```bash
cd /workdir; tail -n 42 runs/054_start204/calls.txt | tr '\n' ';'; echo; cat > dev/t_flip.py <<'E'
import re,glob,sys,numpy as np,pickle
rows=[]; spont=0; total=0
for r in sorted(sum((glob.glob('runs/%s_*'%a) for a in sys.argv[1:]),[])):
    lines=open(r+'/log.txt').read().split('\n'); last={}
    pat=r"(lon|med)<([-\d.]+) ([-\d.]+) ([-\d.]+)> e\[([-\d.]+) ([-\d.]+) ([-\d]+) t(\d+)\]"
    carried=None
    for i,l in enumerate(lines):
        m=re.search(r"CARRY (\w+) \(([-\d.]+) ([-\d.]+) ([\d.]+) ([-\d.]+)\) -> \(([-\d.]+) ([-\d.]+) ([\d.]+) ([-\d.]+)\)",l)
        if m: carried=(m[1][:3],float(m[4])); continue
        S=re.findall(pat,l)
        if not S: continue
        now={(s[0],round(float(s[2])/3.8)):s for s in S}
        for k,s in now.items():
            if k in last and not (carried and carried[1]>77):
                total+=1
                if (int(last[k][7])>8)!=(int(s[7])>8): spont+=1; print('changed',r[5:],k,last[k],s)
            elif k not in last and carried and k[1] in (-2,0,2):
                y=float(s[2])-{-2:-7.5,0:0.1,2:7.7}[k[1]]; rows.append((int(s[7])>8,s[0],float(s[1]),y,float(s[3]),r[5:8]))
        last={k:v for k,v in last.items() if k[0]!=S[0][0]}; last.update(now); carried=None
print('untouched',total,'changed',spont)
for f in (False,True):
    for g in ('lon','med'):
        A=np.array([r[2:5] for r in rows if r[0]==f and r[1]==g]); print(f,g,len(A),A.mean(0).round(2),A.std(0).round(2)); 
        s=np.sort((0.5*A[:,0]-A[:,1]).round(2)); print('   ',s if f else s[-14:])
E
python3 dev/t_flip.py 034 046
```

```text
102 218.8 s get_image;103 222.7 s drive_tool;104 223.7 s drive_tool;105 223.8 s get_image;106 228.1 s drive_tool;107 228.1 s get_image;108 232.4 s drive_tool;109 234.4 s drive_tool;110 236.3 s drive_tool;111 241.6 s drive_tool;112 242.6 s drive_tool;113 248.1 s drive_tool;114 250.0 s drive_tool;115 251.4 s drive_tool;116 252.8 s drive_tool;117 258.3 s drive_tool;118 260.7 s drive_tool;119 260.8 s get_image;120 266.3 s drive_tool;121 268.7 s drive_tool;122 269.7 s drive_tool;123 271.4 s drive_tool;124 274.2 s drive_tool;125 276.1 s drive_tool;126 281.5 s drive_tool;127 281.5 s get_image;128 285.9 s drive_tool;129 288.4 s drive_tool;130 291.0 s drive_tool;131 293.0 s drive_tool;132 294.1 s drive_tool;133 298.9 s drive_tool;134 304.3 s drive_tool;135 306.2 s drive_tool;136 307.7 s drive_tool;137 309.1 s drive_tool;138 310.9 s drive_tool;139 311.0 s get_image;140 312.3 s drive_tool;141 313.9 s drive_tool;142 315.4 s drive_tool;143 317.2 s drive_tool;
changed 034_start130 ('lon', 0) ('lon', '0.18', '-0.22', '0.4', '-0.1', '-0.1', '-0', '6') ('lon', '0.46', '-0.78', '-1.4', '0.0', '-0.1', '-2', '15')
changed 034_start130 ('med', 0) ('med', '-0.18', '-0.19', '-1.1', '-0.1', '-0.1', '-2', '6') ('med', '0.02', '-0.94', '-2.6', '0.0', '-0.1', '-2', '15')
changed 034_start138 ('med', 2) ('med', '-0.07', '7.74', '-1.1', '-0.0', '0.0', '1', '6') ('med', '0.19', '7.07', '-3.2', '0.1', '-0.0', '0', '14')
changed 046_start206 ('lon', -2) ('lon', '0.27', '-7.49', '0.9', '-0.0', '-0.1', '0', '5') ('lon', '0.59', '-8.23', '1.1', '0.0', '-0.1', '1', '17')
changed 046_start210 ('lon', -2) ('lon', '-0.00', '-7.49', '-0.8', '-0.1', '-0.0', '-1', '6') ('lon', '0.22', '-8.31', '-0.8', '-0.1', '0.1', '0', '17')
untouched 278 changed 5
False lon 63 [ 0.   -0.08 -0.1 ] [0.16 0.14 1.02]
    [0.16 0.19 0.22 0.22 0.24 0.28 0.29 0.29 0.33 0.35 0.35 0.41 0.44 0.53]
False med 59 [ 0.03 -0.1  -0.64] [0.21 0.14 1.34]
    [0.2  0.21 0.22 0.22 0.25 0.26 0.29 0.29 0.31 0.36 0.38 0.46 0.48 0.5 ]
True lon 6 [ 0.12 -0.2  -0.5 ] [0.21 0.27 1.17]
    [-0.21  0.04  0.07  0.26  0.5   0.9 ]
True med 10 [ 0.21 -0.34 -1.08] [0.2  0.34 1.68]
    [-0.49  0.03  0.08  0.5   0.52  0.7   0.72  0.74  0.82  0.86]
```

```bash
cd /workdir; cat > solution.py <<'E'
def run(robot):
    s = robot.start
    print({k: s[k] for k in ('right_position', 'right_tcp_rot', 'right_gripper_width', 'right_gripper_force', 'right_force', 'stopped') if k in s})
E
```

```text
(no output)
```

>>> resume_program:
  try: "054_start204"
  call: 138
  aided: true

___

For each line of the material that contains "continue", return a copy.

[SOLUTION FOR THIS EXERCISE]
        if m: carried=(m[1][:3],float(m[4])); continue
        if not S: continue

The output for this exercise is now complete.